Den fadenscheinigen Auslöser liefert Gabrielle (Yvette Monreal, „Stargirl“), die von Rambo wie eine Tochter gehütete Enkelin seiner mexikanischen Hauswirtschafterin Maria (Adriana Barraza, „Babel“). Als sich die junge Frau jenseits der Grenze auf die Suche nach ihrem Vater macht, gerät sie in die Fänge der ruchlosen Brüder Hugo (Sergio Peris-Mencheta, „Snowfall“) und Victor Martínez (Óscar Jaenada, „Loving Pablo“). Die stehen einem Verbrechersyndikat vor, das sich auf Drogen- und Mädchenhandel spezialisiert hat. Durch das spurlose Verschwinden Gabrielles alarmiert, begibt sich Rambo auf die Suche und zettelt einen Kleinkrieg an, der auf seinem Boden, nach seinen Regeln, infernalisch eskaliert.

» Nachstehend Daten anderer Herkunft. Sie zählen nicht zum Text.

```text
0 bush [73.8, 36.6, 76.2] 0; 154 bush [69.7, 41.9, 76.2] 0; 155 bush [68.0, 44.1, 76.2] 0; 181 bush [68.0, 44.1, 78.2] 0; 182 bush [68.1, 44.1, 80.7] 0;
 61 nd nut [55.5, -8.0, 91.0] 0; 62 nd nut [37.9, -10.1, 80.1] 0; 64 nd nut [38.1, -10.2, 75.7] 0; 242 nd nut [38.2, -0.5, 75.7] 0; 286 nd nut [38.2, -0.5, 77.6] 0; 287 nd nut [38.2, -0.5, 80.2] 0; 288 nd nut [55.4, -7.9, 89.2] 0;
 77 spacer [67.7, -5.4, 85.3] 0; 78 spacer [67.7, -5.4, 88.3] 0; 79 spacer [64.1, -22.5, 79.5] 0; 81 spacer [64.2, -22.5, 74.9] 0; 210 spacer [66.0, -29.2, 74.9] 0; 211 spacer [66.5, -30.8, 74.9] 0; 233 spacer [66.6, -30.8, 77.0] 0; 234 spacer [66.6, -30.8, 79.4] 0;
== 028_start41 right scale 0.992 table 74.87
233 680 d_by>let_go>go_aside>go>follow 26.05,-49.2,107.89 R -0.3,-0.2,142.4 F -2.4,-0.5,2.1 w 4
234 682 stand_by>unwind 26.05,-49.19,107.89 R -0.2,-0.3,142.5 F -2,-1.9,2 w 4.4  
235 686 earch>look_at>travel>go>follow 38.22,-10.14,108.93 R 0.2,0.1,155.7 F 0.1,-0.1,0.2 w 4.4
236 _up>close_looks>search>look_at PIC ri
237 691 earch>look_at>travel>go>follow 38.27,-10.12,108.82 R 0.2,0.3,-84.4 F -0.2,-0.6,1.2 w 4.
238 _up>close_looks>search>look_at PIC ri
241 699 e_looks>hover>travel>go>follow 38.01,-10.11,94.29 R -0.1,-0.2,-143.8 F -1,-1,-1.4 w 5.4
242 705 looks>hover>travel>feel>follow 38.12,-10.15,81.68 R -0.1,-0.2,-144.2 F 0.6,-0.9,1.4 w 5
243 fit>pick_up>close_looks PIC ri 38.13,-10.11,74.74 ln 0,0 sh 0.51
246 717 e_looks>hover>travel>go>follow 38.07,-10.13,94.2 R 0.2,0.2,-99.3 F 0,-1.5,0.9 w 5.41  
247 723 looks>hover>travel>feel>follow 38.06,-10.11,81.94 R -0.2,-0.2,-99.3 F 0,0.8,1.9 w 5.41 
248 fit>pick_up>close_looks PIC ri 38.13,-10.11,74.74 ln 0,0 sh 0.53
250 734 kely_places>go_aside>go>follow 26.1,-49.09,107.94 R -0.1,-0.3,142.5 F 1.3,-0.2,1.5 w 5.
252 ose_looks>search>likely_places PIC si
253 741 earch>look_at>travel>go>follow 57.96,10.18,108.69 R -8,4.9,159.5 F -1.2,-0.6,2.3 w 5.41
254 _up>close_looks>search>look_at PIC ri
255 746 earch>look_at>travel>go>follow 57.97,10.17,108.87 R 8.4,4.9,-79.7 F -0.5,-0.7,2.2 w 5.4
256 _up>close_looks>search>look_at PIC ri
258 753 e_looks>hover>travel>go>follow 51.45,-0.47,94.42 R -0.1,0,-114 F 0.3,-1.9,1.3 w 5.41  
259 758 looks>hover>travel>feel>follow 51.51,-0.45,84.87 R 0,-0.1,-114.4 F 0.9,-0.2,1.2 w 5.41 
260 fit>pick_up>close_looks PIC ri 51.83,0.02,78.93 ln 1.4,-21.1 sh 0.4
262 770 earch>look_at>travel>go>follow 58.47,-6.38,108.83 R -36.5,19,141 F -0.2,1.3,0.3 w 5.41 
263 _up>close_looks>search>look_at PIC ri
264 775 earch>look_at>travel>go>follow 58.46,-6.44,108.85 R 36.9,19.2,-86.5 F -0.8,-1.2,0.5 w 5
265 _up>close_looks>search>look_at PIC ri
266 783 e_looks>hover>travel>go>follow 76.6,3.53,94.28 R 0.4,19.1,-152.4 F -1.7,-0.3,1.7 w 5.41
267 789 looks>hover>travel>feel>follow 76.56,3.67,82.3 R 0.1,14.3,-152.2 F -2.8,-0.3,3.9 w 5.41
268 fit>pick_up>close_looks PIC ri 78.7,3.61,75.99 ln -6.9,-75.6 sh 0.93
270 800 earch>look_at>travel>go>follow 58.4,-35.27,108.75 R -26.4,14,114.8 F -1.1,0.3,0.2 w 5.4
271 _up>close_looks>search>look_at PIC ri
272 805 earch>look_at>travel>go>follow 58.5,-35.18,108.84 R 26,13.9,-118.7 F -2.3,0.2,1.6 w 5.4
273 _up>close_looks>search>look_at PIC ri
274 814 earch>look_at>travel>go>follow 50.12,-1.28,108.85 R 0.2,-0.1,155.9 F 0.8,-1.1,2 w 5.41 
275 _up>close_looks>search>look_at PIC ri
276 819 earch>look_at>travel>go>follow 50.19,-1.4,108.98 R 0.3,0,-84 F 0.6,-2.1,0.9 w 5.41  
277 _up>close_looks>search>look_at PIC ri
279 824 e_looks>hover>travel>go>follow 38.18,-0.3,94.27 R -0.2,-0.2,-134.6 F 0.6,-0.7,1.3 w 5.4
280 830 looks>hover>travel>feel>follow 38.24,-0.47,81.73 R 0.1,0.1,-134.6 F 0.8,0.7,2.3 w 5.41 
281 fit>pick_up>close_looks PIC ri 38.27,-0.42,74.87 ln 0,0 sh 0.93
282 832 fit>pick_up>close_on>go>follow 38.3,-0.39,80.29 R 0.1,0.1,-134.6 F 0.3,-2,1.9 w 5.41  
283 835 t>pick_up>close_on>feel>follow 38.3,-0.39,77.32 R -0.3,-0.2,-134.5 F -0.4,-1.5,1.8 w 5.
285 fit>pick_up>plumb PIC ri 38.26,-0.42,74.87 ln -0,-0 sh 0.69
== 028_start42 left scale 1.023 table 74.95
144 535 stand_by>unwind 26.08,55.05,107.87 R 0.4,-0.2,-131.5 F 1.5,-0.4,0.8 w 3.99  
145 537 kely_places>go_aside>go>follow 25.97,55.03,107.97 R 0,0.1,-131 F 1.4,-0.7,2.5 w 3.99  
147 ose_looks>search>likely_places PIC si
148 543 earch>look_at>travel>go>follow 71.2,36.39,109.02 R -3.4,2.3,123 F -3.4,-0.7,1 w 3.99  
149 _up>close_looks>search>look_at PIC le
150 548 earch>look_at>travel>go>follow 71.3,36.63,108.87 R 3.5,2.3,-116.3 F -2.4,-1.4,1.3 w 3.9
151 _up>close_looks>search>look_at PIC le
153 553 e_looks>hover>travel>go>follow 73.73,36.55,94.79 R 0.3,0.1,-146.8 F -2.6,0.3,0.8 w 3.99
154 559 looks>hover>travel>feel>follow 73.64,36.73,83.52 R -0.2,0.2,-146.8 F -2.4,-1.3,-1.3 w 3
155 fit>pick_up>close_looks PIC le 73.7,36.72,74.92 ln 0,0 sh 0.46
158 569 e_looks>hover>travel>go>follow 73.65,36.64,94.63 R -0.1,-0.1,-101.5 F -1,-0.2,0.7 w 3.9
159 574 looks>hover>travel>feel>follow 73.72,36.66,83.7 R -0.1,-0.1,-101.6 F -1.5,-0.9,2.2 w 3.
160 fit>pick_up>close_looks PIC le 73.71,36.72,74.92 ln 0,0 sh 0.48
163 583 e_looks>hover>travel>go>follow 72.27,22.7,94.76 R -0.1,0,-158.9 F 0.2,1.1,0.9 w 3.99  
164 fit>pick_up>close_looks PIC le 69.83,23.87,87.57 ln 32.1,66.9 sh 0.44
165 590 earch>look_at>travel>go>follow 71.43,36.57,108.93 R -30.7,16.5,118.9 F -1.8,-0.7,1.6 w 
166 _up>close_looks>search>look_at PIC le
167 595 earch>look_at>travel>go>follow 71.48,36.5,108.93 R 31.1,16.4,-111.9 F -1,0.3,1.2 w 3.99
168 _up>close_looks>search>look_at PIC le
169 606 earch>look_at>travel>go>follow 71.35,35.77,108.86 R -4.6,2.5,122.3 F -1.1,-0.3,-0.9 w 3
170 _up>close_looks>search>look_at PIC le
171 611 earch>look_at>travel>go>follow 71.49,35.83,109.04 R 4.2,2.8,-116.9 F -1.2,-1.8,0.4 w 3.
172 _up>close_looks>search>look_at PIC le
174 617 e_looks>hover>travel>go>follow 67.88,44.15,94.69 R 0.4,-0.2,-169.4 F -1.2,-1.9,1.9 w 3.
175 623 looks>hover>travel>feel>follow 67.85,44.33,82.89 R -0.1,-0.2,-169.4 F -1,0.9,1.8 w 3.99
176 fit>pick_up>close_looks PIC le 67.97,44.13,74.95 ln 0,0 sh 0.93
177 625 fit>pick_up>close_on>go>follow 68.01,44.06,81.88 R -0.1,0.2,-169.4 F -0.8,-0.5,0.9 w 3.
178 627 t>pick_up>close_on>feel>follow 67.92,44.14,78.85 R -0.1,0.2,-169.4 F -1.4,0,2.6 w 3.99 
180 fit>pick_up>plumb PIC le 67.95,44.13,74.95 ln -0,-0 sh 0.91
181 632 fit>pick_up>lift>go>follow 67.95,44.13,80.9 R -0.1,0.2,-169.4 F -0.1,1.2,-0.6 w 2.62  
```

Dass der Zweck die Mittel heiligt, ist bei Rambo auch im fragwürdigen Selbstjustiz-Modus offensichtlich. Erst recht, wenn er, um den schlichten Plot auf Finalkurs zu wuchten, in Mexiko zu Klump geprügelt wird und nur mit Hilfe von Journalistin Carmen (Paz Vega, „Acts of Vengeance“) entkommen kann. Die Rache des erbarmungslosen Kriegers manifestiert sich in einem Showdown, bei dem Rambo die Reihen seiner Gegner mit übertriebener Fallenstellerkreativität in „Kevin, allein zu Haus“-Manier lichtet. Das offensiv derbe Gemetzel, bei dem das Martínez-Gefolge mit allem traktiert wird, was Körper effektvoll in seine Bestandteile zerlegt, versetzt Genre-Puristen zweifelsfrei in Hochstimmung, kann das Dilemma des Films aber letztlich nicht entkräften.

Der Titel des von Adrian Grunberg („Get the Gringo“) erst verhalten und letztlich dreckig brutal inszenierten Reißers erweist sich als Trugschluss. „Last Blood“ ist kein Abgesang, kein Vermächtnis, sondern, auch dank der Produzenten Avi Lerner und Boaz Davidson („The Expendables“), vorrangig ein mittelprächtiger Genrefilm mit B-Stallgeruch. So wird das alte Schlachtross John Rambo ohne Aussicht auf Läuterung weiter von Gefecht zu Gefecht gezerrt. Der auch als Co-Autor gelistete Stallone lässt dazu traurig die Wangen hängen und schaltet souverän in den Berserker-Modus, um dem Publikum bei aller Schwermut am Ende doch das zu geben, wonach es verlangt: zünftigen Aderlass. Das letzte Blut ist, zumindest gemessen am mutlos pathetischen Ausklang, sicher noch nicht vergossen.